Hereditary and congenital conditions are those that are present at birth. This category of diseases can affect the eyes in addition to many other bodily systems. Congenital eye diseases are less common in cats than in dogs, but occur among both species. Such conditions can cause symptoms that severely inhibit pets’ quality of life, including pain, nerve damage, or even blindness. Common examples, as described in detail on pet insurance provider Trupanion’s blog, include:
- Glaucoma: A buildup of fluid in the eye that can cause pressure and optic nerve damage. This can eventually lead to blindness. Glaucoma treatment can cost anywhere from $1,000 to $3,000.
- Cherry eye: When the tear gland of the third eyelid protrudes, appearing as a red bulge in the eye corner. Irritation of this protruding gland can lead to ulcers. Treatment costs between $100 and $900, typically.

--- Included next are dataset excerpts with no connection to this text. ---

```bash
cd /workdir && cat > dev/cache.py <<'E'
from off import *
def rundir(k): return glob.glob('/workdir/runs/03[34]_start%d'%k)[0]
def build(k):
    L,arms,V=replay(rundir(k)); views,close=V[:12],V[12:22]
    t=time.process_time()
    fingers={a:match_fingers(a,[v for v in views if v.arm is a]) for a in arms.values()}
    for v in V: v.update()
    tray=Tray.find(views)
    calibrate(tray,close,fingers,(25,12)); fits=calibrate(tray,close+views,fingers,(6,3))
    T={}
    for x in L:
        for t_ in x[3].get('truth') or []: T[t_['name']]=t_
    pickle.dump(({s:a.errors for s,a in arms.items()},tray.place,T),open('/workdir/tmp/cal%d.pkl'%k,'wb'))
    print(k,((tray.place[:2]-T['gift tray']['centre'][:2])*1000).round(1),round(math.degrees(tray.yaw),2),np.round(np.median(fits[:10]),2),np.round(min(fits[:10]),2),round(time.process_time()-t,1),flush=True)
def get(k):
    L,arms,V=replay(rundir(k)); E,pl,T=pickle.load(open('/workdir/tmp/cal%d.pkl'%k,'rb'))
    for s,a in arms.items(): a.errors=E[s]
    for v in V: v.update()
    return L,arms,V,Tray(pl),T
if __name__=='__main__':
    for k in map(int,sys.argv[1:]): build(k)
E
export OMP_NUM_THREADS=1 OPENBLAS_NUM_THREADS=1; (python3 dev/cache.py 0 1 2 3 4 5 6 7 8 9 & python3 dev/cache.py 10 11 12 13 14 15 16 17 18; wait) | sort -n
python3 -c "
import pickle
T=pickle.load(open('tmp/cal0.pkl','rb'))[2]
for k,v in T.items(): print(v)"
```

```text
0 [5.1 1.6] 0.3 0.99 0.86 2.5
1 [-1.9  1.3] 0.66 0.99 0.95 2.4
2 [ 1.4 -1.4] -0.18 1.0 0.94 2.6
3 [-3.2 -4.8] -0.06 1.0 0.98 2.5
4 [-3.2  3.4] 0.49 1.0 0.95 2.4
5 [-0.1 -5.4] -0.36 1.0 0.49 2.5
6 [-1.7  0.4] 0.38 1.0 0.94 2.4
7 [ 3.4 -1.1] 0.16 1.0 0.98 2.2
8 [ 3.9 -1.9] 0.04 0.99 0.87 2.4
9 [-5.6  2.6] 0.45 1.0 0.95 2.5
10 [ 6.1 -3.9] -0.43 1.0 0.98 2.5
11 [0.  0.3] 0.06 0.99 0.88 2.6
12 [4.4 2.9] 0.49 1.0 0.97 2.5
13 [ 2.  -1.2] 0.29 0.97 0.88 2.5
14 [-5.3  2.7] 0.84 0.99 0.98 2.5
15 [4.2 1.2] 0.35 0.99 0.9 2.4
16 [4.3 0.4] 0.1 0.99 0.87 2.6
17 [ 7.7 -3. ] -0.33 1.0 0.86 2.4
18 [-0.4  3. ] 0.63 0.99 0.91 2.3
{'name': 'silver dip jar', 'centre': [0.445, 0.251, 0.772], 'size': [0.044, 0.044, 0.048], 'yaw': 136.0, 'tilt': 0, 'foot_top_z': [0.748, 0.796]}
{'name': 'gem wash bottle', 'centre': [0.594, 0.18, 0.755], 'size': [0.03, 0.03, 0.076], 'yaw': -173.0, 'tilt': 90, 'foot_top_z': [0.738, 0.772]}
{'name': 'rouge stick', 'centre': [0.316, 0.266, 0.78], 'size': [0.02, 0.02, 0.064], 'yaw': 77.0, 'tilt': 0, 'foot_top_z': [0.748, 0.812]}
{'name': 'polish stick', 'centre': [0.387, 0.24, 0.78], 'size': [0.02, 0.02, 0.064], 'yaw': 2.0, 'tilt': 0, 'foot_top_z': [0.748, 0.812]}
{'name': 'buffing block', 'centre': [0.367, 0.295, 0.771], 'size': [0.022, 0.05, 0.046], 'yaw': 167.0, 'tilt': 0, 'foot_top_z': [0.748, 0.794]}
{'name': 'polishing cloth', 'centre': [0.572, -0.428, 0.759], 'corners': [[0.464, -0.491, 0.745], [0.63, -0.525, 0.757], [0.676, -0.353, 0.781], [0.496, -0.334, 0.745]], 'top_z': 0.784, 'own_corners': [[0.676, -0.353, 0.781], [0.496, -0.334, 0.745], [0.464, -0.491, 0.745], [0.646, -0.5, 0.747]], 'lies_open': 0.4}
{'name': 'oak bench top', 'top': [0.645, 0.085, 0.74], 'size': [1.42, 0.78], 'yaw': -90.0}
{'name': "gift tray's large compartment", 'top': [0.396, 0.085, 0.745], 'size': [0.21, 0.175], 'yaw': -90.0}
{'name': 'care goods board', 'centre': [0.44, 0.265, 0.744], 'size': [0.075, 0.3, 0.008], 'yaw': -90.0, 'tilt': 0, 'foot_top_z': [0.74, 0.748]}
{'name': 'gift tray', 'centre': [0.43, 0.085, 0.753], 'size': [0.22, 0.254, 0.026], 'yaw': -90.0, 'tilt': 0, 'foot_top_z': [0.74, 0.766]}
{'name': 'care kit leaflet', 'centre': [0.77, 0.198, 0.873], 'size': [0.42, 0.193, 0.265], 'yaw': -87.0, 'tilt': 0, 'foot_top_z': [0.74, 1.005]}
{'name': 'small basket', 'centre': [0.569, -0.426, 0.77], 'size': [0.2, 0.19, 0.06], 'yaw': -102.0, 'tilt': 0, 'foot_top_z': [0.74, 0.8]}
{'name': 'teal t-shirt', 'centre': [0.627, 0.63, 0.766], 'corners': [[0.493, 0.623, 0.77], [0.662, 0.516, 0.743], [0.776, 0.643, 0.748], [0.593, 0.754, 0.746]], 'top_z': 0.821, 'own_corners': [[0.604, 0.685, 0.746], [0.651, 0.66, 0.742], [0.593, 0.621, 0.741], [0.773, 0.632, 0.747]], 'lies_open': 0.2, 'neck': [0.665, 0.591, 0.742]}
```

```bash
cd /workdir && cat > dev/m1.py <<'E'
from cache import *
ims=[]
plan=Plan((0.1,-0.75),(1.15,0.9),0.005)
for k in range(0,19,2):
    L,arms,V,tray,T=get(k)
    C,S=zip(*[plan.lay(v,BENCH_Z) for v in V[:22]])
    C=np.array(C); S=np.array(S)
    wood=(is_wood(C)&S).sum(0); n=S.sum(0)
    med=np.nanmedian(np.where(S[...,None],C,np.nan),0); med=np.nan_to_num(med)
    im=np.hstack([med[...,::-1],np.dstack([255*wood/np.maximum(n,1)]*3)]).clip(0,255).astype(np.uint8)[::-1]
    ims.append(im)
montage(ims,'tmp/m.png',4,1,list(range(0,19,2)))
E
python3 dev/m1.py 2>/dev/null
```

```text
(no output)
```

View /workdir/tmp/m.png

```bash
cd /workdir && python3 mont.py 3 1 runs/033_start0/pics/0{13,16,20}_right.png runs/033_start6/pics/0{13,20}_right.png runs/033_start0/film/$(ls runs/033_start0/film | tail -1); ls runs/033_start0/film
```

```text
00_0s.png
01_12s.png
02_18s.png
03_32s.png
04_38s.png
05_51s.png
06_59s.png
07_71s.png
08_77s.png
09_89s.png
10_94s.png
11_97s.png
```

- Entropion and ectropion: The former refers to the eyelids turning inward, and the latter to eyelids turning outward. This causes eyelashes to rub on the eye and dry eyes, respectively. Surgery for either eyelid condition can cost hundreds of dollars.
Coverages Will Vary By Provider and Policy
It really depends on the policy of the insurance provider, which will vary. Nearly all pet insurance companies state definitively that they will not cover pre-existing conditions, and generally, they will place congenital conditions (including congenital eye diseases) under that umbrella.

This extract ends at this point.